What is "mind"? To this question many answers have been given, and an early book by the American philosopher, Charles Morris, is entitled Six Theories of the Mind. Basic theories they are, yet they do not entirely cover the field of the human mind, and still less satisfactory are they in their brief mention of the superhuman planetary, cosmic or divine mind.
Mercury's symbol, the caduceus, gives us a very significant answer, for it represented for the initiated thinker of antiquity three currents of energy which are said to be linked with man's spinal column. One of these currents is straight and passes directly through the center of the vertebrae, from the coccyx to the lower part of the cranium — in India known as Sushumna. The other two currents winding like serpent convolutions around the first were called Ida and Pingala.
These three currents were expressions of the basic relationship between the pelvic sacral region (man's "seat of power") and the hind brain, center of the instinctual life energies of the human body. The hind brain region contains especially the hypothalamus, a large complex of nerves which apparently control the pituitary body — the endocrine gland which in turn controls all other endocrine glands, thus the basic functions of the body.
Hindu yoga (particularly Hatha yoga which deals with body postures, breath control and the cleansing of the entire organism) is essentially a technique for inducing a controlled activation of these above mentioned spinal currents of energy. It aims at withdrawing from the trunk of the body and its vital organs the vital force (prana) which these organs use in their normal functioning — then the yogi raises and condenses it in the central region of the brain.

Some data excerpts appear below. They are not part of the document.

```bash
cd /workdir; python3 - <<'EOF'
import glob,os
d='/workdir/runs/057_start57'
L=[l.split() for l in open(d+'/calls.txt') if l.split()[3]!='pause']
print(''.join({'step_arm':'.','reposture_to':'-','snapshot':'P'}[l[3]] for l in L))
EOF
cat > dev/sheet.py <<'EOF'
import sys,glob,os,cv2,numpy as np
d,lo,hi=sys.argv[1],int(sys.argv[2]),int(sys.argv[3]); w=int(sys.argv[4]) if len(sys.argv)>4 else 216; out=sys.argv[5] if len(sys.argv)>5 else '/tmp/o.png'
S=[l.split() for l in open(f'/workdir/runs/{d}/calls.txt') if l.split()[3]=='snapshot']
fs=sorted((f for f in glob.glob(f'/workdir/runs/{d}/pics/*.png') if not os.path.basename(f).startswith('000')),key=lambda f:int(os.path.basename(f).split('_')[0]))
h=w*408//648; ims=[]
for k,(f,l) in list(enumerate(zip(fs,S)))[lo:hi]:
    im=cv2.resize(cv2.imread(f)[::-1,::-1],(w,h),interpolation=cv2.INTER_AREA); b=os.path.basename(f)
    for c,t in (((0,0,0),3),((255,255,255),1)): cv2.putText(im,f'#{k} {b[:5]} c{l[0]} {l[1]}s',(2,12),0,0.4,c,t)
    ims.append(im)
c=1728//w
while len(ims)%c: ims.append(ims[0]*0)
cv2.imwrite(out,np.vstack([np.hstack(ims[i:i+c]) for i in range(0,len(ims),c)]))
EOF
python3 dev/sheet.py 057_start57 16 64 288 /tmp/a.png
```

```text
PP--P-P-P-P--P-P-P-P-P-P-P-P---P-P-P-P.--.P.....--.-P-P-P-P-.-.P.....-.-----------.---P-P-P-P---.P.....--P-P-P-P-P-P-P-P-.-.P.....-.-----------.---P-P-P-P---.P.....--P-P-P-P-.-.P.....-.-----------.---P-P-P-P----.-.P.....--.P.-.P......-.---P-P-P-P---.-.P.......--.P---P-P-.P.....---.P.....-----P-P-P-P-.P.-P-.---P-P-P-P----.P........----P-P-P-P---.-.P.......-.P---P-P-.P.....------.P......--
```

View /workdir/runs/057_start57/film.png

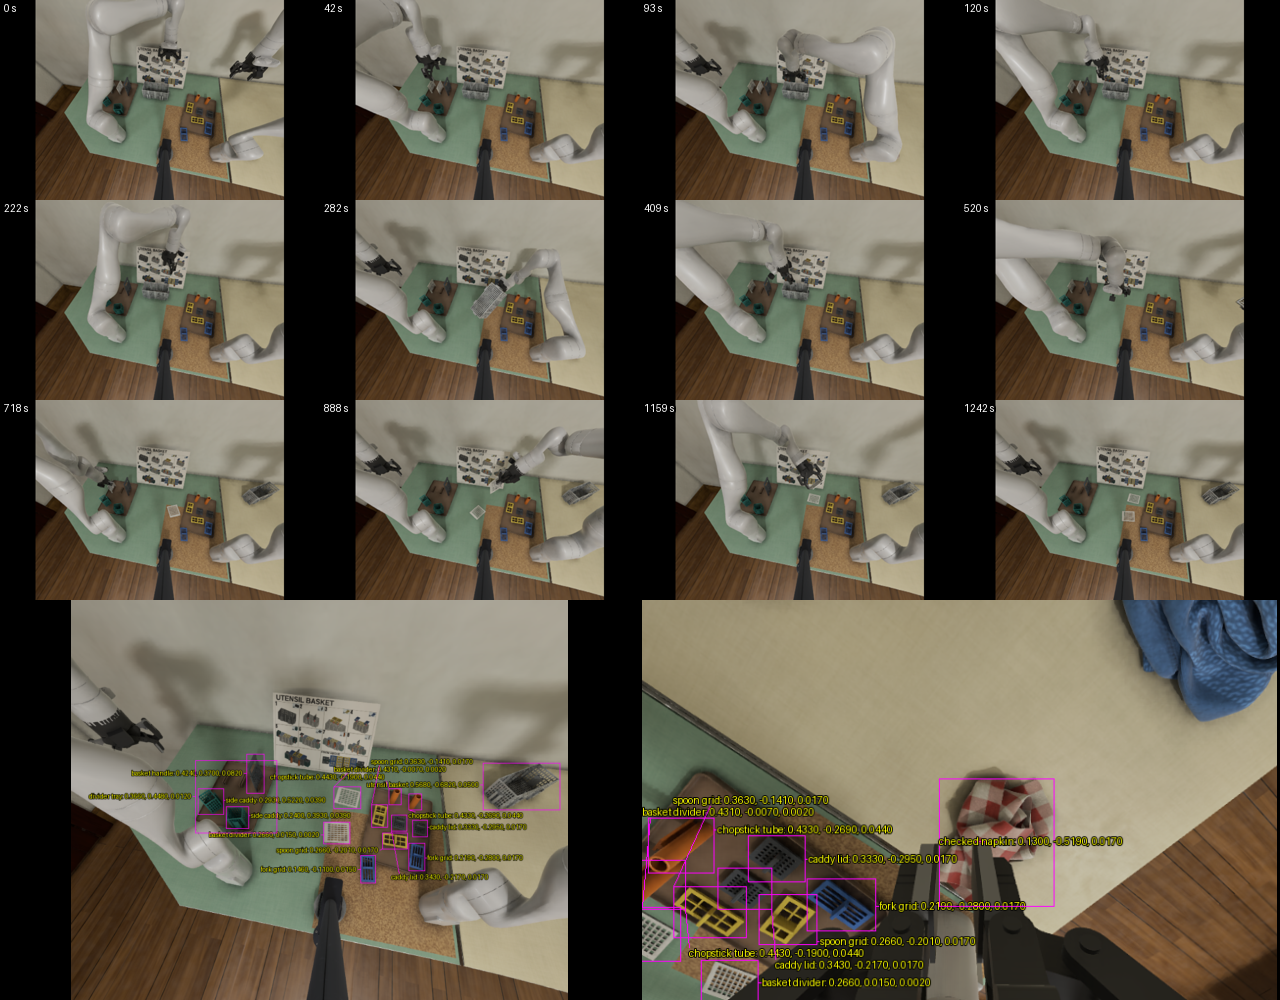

This is not the place to discuss the complex yogic process which, traditionally, must only be attempted under the watchful eyes of a clairvoyant teacher (guru). I spoke of it only as a basis for the statement that "mind" is essentially a transformation and transmutation of the vital energies of the physical organism of man. His transformation takes place in the course of the natural and normal present-day process of human evolution according to a twofold rhythm represented by the Ida and Pingala currents in constant and cyclic interrelationship. But the transformation can apparently be accelerated under the conscious control of the human will, and the energy locked in, or latent within the base of the spine (coocyx region), can be made to ascend in a straight line through the activated and fiery Sushumna current. This induces certain high and transcendent states of consciousness, the highest of which is called samadhi, or spiritual illumination, or again "liberation."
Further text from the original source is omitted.